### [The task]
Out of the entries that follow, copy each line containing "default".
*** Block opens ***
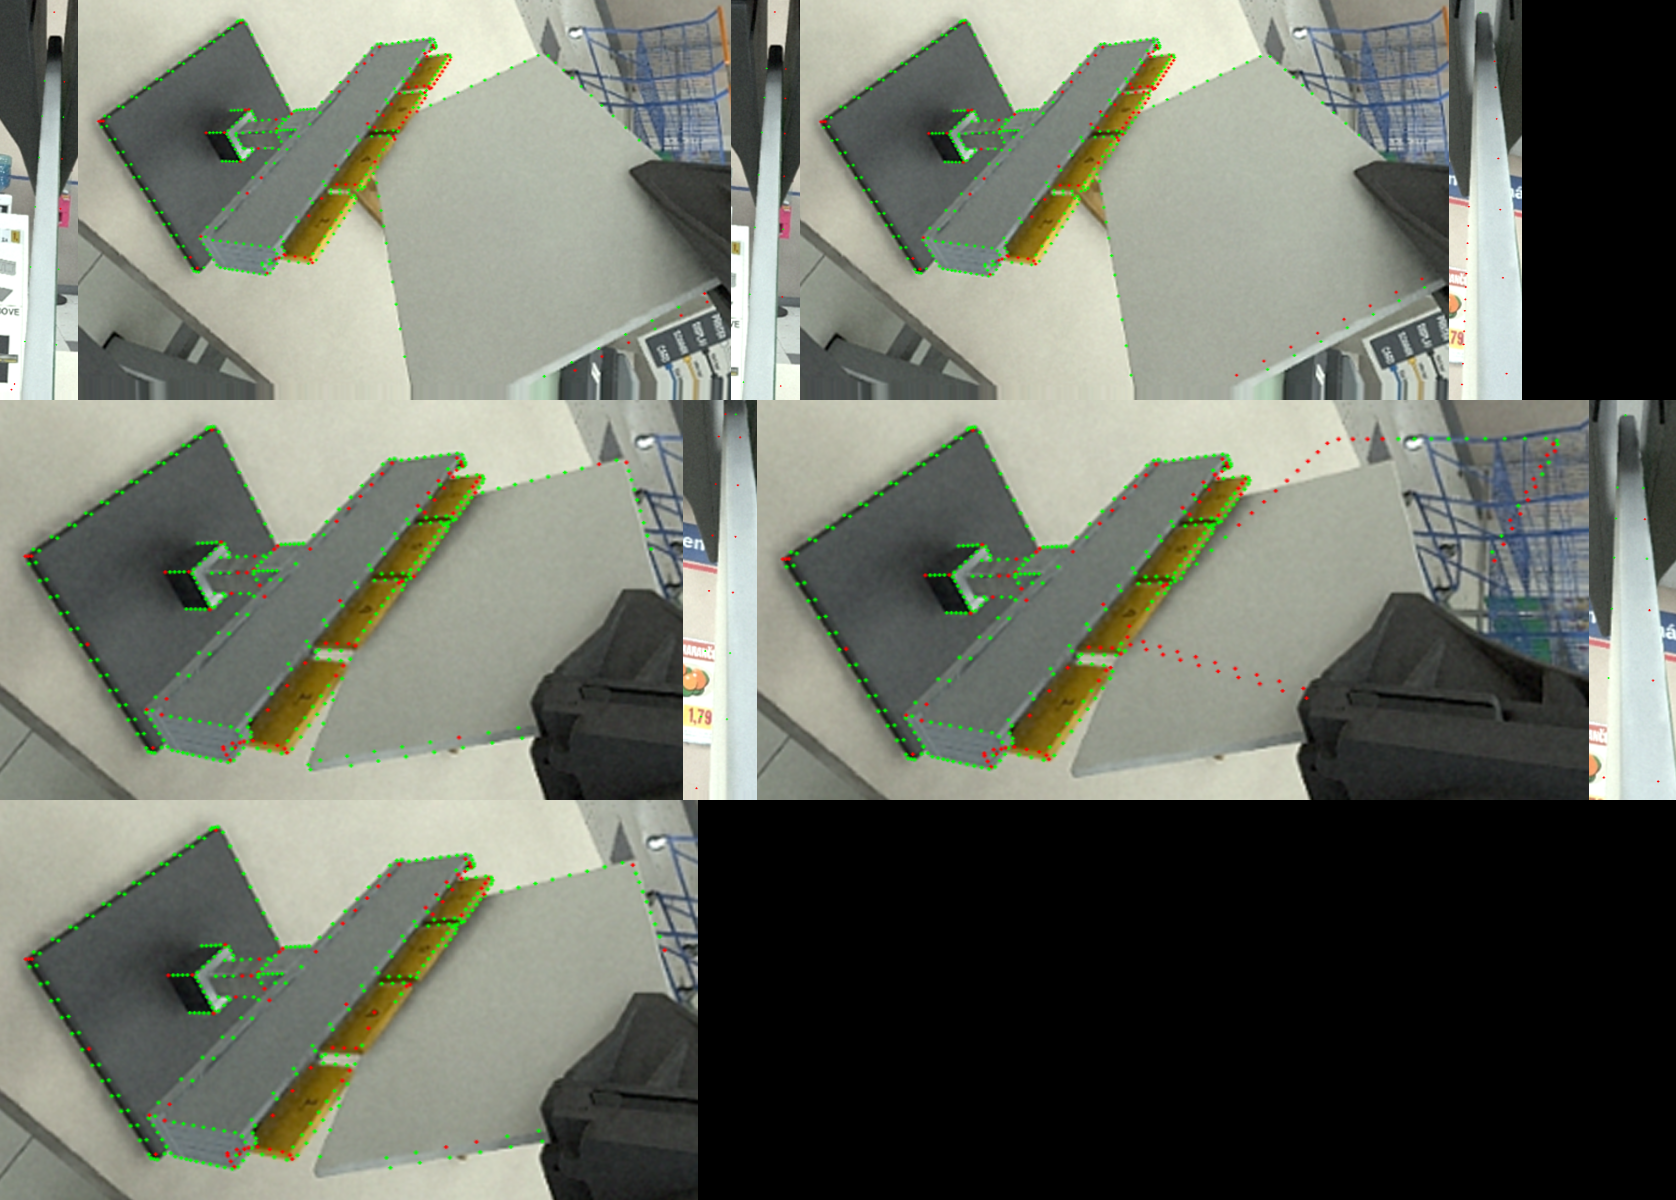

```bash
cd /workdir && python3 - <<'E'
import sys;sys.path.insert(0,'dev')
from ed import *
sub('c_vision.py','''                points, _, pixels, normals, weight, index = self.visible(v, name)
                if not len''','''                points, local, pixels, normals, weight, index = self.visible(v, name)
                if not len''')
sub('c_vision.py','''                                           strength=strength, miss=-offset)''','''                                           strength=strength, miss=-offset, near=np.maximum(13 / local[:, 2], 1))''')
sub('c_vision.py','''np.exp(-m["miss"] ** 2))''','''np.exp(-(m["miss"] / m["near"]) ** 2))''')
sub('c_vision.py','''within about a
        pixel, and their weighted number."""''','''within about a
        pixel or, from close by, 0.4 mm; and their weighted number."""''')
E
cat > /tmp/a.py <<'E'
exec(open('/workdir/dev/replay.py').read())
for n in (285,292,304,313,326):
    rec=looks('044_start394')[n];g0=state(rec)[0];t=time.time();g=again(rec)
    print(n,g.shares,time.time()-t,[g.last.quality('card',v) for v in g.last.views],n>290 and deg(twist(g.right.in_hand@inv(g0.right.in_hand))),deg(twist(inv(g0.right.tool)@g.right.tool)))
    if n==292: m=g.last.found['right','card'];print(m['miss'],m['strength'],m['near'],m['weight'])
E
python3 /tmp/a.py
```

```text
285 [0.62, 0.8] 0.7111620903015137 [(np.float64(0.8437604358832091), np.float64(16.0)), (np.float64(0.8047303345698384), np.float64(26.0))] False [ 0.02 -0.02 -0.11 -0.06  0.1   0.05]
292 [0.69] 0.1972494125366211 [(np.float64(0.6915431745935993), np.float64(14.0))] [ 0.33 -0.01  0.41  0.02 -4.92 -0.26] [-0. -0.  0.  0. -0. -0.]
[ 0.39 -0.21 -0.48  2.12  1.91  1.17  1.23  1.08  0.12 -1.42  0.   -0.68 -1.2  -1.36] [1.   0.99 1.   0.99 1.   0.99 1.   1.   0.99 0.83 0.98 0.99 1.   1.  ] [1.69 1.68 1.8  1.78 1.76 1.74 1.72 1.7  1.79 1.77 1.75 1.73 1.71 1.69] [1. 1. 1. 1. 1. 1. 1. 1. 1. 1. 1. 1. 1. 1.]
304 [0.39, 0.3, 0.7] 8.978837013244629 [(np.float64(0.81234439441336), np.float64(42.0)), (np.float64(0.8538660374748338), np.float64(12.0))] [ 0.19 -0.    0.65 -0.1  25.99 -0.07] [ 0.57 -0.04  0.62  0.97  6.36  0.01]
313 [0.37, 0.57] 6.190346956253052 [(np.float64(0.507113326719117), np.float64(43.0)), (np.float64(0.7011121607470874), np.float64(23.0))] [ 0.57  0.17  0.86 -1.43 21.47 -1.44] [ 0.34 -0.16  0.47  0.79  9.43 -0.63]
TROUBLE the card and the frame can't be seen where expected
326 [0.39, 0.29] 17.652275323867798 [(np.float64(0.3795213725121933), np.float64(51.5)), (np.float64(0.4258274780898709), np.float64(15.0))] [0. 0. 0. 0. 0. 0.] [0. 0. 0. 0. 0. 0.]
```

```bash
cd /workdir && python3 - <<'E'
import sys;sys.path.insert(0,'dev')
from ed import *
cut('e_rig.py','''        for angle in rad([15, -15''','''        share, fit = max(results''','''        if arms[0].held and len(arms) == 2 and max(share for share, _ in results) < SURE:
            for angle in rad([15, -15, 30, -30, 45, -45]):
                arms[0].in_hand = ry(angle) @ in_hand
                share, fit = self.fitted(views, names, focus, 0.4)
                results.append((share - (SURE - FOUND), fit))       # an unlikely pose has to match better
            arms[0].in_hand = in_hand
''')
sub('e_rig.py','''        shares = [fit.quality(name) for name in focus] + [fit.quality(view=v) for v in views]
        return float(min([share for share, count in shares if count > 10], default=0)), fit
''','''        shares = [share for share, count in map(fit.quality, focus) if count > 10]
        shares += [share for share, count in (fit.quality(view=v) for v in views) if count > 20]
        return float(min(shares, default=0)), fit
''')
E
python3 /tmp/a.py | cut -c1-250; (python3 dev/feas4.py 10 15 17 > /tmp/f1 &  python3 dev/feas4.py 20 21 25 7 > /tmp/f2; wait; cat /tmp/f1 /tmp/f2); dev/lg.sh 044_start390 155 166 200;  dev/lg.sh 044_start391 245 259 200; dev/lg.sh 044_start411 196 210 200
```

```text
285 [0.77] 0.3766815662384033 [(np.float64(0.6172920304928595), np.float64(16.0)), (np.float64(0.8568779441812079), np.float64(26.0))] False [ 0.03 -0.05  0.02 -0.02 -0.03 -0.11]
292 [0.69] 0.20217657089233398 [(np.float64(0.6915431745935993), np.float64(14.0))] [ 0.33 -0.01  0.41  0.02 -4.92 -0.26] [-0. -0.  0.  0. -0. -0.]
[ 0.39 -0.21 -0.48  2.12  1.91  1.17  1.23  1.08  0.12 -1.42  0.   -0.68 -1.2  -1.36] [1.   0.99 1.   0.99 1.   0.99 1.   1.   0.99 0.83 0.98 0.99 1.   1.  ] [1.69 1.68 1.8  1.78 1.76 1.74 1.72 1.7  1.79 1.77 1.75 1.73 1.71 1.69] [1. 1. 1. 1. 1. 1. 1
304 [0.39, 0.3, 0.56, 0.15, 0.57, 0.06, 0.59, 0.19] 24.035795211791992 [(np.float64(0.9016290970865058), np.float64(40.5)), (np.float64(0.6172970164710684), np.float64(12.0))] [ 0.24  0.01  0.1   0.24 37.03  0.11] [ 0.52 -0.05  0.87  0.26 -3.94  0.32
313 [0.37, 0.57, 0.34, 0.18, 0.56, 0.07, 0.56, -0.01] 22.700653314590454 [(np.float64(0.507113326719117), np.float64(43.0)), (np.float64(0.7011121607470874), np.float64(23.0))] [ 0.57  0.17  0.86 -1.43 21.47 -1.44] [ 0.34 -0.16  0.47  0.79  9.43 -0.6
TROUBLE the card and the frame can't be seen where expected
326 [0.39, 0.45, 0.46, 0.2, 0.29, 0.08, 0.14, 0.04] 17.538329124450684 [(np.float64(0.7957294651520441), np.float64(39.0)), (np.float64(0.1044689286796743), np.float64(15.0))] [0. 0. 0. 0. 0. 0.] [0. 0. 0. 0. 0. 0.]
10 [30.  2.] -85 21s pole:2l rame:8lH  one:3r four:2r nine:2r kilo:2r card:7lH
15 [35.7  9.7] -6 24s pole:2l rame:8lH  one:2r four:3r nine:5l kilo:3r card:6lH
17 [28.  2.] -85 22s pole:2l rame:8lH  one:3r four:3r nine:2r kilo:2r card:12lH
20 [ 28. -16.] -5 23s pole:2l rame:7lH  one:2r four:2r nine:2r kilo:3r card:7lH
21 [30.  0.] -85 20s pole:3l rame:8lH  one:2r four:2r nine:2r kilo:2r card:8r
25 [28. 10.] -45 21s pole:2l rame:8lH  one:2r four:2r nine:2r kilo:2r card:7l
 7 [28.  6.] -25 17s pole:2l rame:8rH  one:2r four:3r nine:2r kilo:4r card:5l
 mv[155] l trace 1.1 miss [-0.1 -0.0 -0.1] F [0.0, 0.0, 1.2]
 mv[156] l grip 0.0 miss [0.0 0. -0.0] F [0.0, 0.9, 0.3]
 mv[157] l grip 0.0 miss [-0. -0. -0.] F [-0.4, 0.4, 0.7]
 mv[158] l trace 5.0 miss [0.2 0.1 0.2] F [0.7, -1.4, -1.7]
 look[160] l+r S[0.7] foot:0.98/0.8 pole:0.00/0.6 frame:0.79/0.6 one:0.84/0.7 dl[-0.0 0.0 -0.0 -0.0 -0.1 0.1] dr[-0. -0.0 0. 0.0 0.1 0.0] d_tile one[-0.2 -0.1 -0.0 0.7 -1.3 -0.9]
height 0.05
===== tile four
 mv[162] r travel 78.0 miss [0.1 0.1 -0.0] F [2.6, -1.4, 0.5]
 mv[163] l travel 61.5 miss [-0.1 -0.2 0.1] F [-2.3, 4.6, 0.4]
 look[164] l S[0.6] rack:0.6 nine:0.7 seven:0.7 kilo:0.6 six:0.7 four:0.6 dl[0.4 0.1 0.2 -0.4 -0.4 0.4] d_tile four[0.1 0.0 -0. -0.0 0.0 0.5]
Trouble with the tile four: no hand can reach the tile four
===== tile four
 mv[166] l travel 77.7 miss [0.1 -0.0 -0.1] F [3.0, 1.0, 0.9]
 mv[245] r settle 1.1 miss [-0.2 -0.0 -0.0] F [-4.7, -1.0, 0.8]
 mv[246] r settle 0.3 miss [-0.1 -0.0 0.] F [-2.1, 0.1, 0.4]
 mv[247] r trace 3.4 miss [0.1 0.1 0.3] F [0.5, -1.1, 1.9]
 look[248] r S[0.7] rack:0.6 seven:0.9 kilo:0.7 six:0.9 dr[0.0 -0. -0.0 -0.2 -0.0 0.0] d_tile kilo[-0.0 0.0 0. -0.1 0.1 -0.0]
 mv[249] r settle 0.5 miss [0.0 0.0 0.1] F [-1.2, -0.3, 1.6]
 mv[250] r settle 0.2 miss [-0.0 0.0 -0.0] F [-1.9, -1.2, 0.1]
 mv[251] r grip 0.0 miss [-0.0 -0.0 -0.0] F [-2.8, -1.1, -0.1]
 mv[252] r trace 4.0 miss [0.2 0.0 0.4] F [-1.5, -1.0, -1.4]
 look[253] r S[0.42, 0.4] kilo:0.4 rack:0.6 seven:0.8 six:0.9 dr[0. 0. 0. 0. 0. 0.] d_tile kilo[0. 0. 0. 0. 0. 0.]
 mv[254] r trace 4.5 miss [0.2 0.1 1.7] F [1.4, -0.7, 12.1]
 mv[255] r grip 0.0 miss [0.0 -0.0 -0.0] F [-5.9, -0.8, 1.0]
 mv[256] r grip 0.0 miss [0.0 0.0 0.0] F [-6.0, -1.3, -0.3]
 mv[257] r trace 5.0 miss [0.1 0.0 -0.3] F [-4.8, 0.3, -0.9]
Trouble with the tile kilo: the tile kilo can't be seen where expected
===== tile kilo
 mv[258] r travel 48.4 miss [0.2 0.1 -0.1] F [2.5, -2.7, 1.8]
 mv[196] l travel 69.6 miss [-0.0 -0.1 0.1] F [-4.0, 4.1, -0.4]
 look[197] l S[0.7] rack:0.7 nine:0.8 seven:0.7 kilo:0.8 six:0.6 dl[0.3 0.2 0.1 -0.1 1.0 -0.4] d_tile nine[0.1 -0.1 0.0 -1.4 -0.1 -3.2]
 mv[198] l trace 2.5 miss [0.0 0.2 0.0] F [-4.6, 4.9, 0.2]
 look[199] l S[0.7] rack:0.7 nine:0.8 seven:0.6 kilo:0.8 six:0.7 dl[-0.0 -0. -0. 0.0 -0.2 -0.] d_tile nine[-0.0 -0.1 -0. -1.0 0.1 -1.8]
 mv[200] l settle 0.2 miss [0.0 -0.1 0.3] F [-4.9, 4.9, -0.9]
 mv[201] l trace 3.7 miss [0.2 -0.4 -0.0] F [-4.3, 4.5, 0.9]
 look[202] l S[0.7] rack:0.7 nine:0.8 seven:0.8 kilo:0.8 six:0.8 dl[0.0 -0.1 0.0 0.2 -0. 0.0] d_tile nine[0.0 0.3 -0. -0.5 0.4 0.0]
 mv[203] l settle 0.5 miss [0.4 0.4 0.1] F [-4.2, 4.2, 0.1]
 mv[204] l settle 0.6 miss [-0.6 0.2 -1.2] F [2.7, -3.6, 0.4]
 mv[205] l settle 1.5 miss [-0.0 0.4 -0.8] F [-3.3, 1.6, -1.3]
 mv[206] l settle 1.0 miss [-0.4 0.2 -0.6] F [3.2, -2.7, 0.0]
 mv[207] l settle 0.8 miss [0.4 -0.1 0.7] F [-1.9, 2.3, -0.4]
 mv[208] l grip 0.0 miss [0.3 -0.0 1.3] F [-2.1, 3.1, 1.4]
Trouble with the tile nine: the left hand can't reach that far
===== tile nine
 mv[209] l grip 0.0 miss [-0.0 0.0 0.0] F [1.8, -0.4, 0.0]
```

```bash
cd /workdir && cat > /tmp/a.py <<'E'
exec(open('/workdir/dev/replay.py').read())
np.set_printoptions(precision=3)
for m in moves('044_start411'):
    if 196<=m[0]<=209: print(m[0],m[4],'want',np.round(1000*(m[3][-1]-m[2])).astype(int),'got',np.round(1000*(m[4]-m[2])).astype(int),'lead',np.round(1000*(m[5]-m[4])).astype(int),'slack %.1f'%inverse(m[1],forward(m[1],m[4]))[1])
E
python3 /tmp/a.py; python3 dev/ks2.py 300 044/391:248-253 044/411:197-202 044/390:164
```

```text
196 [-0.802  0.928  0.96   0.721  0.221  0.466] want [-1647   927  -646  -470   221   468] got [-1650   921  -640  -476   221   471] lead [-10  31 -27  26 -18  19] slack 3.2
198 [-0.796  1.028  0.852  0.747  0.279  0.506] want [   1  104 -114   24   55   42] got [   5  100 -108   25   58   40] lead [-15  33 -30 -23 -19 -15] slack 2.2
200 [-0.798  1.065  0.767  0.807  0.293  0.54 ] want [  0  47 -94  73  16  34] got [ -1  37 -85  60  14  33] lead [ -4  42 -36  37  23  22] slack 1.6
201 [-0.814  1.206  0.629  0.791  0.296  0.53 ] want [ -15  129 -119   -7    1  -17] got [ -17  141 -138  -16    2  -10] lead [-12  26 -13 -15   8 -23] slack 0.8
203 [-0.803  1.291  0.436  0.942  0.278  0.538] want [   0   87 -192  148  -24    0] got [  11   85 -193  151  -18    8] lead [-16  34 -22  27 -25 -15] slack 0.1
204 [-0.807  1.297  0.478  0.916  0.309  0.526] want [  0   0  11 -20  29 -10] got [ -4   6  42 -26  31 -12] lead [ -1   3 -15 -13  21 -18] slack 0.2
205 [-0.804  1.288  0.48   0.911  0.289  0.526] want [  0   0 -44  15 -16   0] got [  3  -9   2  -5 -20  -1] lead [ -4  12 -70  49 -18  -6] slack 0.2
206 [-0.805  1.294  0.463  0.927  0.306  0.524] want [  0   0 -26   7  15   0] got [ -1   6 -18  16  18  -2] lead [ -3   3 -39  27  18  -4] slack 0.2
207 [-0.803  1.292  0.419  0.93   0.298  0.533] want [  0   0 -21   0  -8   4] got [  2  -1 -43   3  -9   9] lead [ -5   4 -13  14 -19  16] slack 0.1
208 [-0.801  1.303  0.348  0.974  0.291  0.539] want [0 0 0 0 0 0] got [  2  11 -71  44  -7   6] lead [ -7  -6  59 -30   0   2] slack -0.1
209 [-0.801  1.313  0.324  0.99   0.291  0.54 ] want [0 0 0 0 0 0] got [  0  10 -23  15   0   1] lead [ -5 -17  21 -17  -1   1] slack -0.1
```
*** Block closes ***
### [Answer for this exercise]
        return float(min([share for share, count in shares if count > 10], default=0)), fit
        return float(min(shares, default=0)), fit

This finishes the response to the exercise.